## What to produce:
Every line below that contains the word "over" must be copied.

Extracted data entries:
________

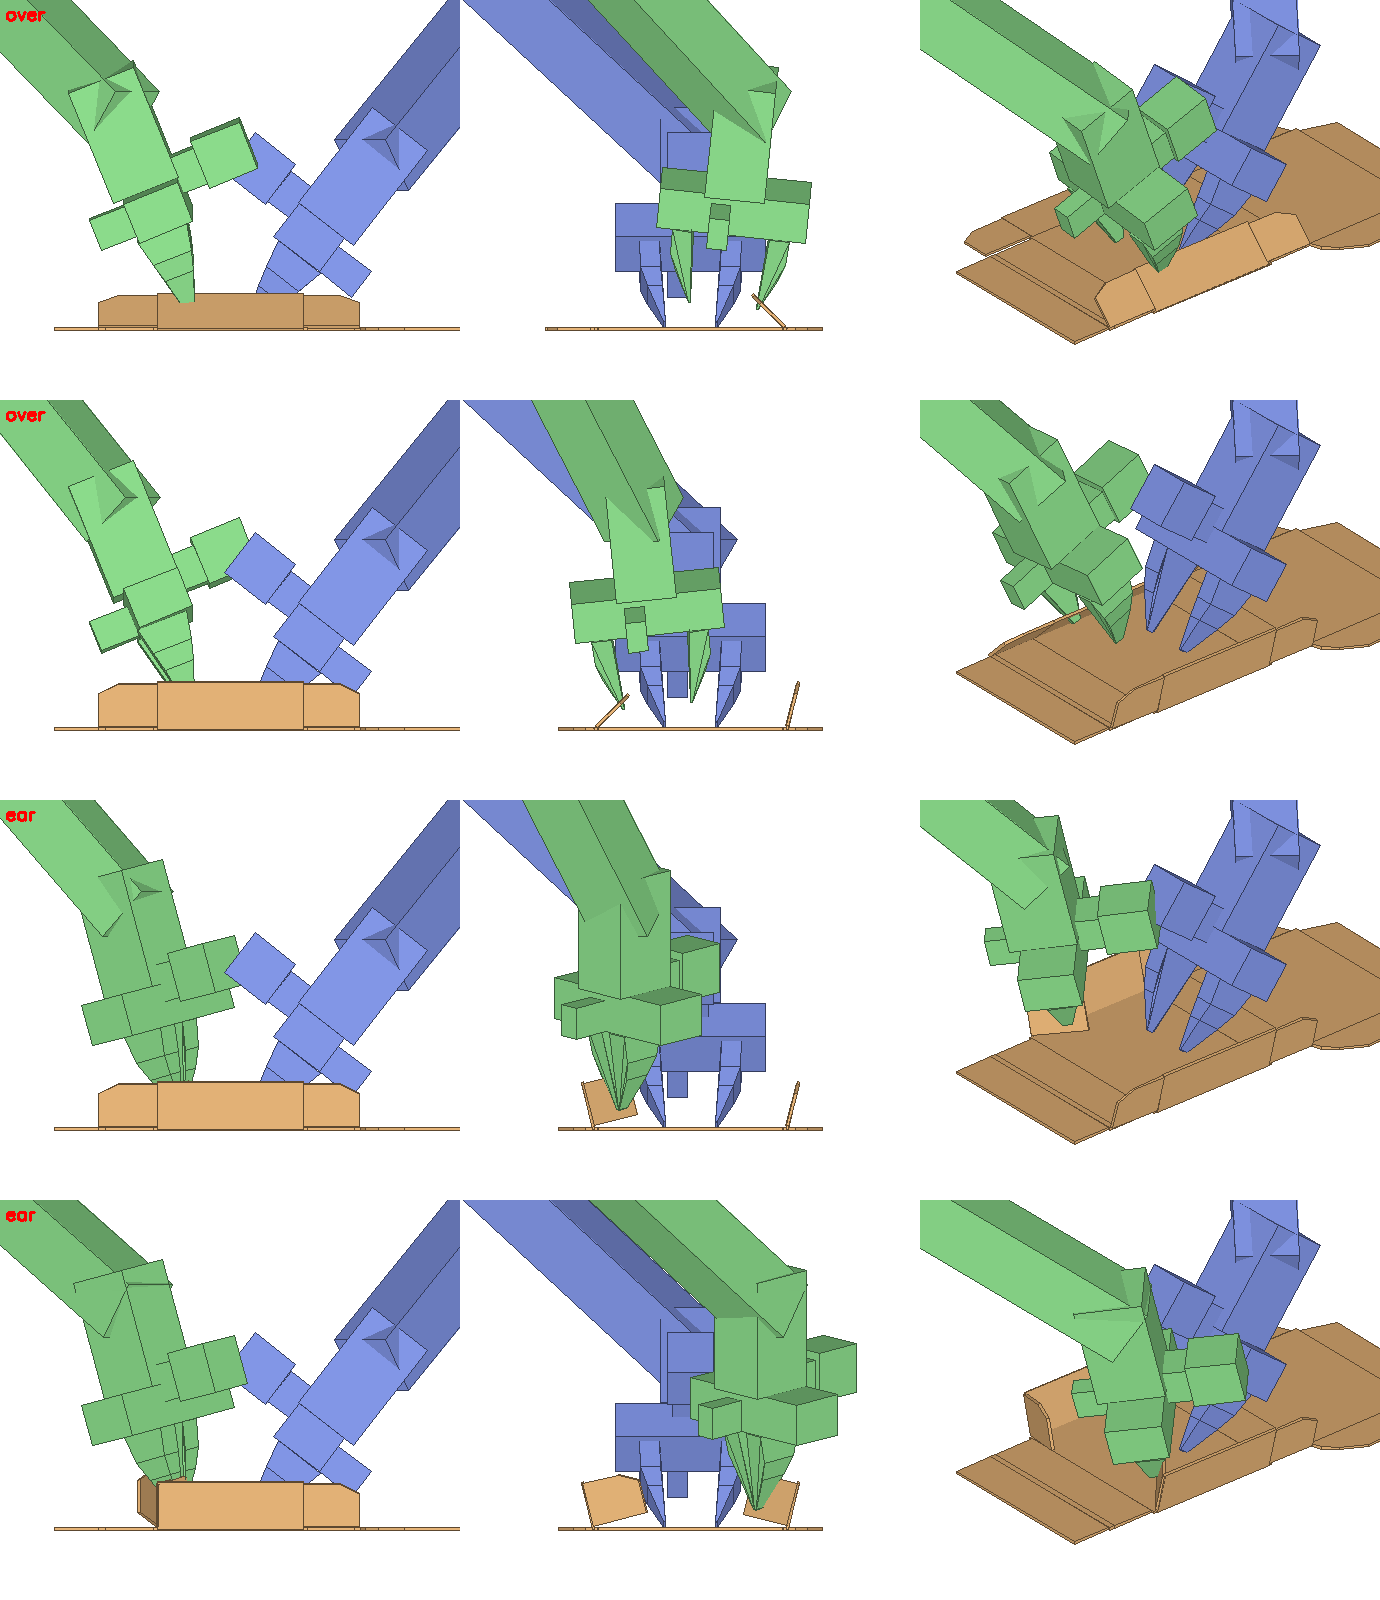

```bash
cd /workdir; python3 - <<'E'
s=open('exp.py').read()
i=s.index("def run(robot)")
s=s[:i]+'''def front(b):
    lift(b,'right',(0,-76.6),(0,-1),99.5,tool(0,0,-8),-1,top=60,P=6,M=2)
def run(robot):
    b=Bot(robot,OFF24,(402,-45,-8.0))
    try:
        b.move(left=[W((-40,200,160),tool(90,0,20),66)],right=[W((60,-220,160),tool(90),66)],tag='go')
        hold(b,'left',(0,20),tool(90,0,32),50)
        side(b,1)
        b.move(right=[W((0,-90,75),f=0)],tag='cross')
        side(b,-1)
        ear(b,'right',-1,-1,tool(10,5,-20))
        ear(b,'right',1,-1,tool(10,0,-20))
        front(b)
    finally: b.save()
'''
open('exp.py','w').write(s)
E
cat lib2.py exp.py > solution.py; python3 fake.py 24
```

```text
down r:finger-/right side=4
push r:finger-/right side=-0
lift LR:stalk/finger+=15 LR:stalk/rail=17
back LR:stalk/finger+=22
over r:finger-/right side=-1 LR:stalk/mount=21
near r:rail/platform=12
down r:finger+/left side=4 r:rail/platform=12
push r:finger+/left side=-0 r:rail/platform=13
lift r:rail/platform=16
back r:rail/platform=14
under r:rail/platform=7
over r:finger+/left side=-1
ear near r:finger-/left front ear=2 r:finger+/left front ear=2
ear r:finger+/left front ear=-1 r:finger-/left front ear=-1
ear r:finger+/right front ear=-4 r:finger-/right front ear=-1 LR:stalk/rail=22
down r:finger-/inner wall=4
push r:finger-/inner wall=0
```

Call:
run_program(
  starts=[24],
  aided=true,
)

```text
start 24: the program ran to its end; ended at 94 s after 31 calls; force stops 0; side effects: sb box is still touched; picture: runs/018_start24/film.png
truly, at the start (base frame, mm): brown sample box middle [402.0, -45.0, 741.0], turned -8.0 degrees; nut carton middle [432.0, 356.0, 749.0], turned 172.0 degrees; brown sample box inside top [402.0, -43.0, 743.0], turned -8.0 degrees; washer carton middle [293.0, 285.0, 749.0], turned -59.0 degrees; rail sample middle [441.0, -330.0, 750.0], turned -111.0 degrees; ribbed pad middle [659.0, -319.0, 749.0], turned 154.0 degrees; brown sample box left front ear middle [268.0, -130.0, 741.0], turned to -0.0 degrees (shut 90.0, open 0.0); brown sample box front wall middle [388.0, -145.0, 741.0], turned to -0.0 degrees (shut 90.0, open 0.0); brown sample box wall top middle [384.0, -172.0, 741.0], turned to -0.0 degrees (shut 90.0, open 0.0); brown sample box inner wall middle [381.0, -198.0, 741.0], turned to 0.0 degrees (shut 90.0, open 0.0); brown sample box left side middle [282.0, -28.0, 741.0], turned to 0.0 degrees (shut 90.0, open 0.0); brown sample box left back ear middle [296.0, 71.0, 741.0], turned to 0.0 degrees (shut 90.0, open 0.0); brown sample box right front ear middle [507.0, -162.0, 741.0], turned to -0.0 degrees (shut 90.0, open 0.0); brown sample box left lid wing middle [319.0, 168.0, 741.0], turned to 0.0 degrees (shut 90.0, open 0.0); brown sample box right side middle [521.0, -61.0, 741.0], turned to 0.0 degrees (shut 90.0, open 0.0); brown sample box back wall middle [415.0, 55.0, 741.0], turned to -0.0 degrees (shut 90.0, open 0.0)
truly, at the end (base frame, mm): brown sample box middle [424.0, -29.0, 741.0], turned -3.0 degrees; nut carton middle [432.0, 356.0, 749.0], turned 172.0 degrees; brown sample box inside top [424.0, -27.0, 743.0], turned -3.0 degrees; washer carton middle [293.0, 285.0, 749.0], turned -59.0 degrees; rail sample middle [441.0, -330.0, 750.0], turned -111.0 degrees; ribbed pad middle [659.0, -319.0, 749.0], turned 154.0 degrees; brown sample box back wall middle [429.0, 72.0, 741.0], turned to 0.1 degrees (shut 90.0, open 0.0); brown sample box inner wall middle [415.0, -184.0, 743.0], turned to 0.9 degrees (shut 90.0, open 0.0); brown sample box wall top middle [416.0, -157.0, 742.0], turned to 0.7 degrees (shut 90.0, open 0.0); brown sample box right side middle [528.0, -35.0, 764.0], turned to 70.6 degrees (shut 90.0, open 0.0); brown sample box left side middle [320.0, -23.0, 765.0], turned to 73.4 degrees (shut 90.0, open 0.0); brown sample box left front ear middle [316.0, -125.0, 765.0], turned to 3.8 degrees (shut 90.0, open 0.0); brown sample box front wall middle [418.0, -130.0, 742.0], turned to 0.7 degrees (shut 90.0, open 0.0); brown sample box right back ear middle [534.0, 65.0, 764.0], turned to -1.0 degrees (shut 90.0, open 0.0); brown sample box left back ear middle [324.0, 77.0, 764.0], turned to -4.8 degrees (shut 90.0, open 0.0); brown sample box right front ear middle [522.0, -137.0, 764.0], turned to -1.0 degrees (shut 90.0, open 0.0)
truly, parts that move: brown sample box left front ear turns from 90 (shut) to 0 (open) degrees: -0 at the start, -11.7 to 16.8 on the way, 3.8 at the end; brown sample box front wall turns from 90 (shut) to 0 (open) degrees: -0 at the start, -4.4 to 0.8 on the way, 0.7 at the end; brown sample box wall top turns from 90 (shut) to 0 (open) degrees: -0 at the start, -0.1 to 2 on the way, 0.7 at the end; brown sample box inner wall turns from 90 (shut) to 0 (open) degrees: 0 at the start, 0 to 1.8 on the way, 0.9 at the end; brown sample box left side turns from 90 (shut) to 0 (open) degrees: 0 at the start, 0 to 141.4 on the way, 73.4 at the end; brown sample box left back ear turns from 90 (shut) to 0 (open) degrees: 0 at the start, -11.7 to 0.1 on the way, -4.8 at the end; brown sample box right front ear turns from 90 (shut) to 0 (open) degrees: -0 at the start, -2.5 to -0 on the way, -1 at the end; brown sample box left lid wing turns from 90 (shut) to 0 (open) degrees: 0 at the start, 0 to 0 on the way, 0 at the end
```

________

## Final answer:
over r:finger-/right side=-1 LR:stalk/mount=21
over r:finger+/left side=-1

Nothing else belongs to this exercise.